Clark has averaged 32.2 points and 8.7 assists this last season, his fourth with the Hawkeyes, signing a mathematical progression (26.6 points the first year, 27.0 the second, 27.8 points the third... ) and when he scored (of course) the triple from the logo to beat Maravich's record, his university changed that tile of the pavilion from which he launched for one with his initials. His performance responds to natural talent, but also to obsessive work. There is no day that, beyond training under the orders of

Lisa Bluder

; Do not dedicate an hour to your shooting routines, 500 in total divided into five phases: 100 free throws (of which you must make 100), 100 mid-range (80), 100 triples (70), 100 after dribbling (75) and 100 more from the logo (50).

"You see her on the street and she wouldn't catch your attention. She's normal. She's not super athletic, she's not fast, she doesn't jump more than anyone else, but on the court she's a real animal. Many girls can identify with her. Her phenomenon is sweeping. Her expressive and free play is fun. There are people who are paying a lot of money to go see her live, because they know they are going to see a show," admits López, former Penya youth player and former ACB player with the Bilbao. "What she does with the three-point shot is crazy. But it is overlooking how good she is at controlling spaces, passing, rebounding... She is very good at everything, in an apparently weak body that is very strong. You have to have a lot of coordination and stability for that shooting range," admits Valdemoro, another legendary scorer, who speaks of Caitlin Clark's dimension far beyond the game. "It is incredible and it is changing on a global level the concept that people have of women's basketball, those who are unaware of it. No one has achieved that. The audiences, the resale of tickets... When you break the points record, you do it one day after

Mike James

beat the Euroleague. And the impact of both is incomparable," says someone who only finds parallels with a unique legend. "I can't compare her to anyone, not even Curry, what she's doing, no one has done it in women. Neither on nor off the court. "Maybe with

Larry Bird

, because of the

trash talking

, because of the physique and because You don't expect it," he concludes.

This impact elevates it to the rank of "pioneer." "When

Jordan

came to the NBA, very few African-American athletes had sponsors and he changed that. There are thousands of fans lining up to see Caitlin (one of the Iowa games this season broke the women's basketball attendance record with 55,646 spectators). ", legend

Nancy Lieberman

has said about the economic impact of Clark, whose NIL (name, image and likeness), the way in which NCAA athletes have already been paid since 2021, has no comparison. It is estimated that for the 11 agreements that she has signed, among them with Nike and Gatorade, she already earns more than three million dollars without having yet stepped foot in the WNBA. What's more, she rushed through her four years of college because, among other things, her income in the WNBA was not going to be too higher (the salary for the number one in the draft is $78,000...).

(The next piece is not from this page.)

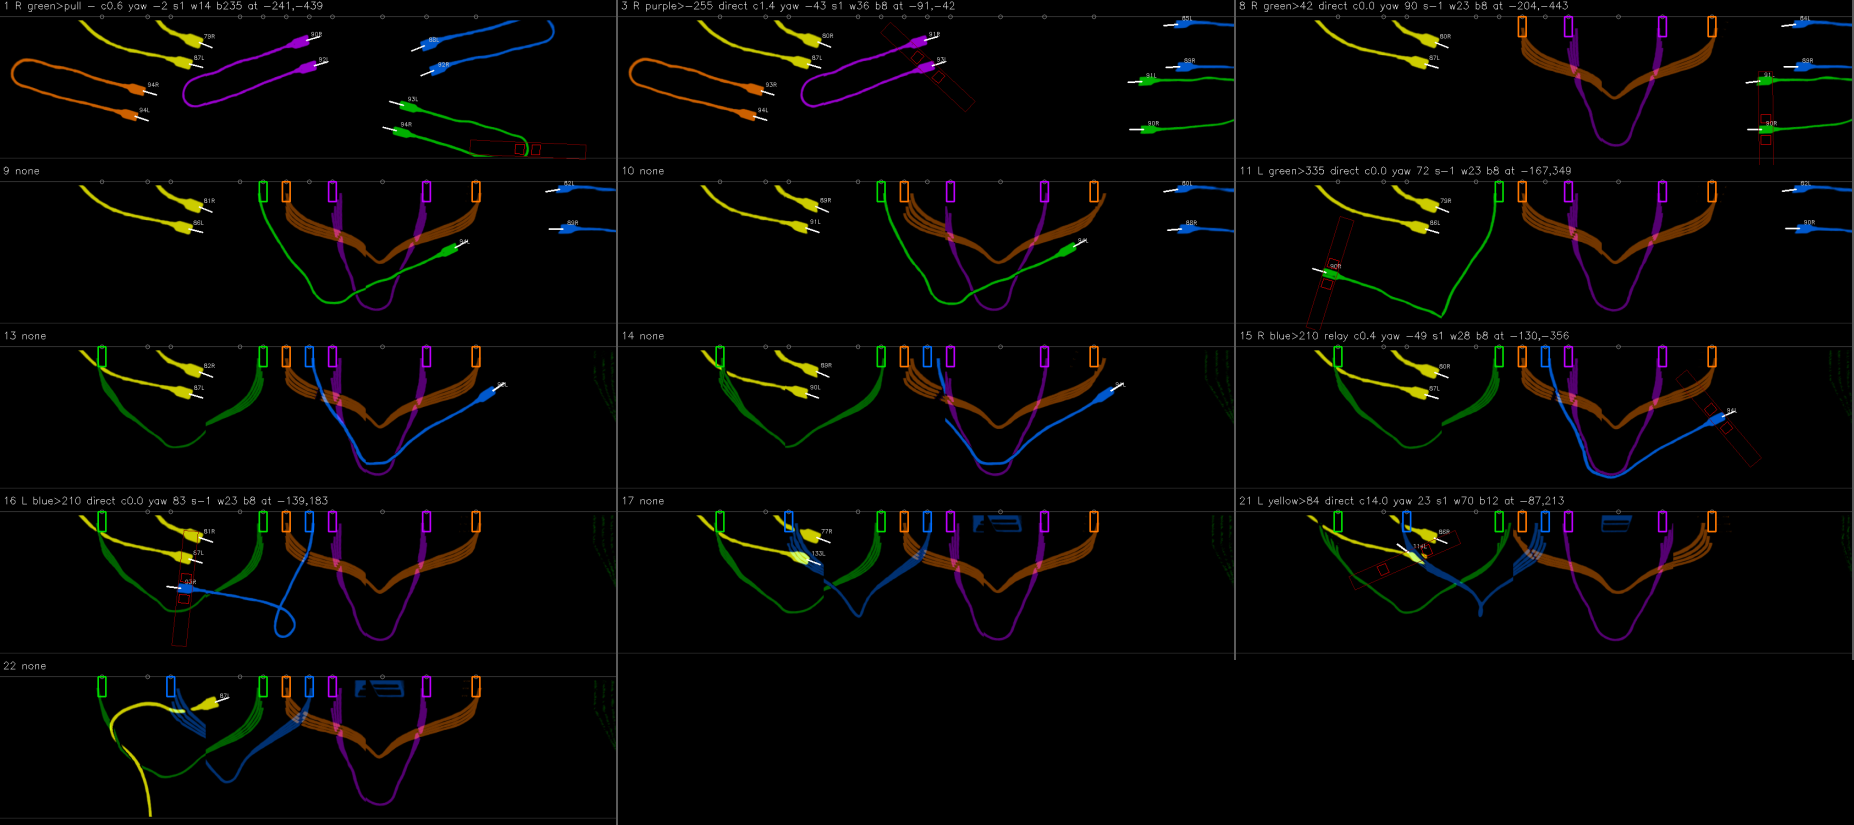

"He decided to create his own history, in a place where they have not yet managed to win (Iowa). That speaks of his character, he is not afraid of anything, he accepts any challenge. He did not want to go to UConn or Oregon," reflects Xavi López, who measures its phenomenon in terms of expectation: "The most important thing it has achieved is that there is more talk about the women's March Madness than the men's. That was unthinkable. And it is because of its level of stardom. There are more tickets sold for the women's F4 than the masculine."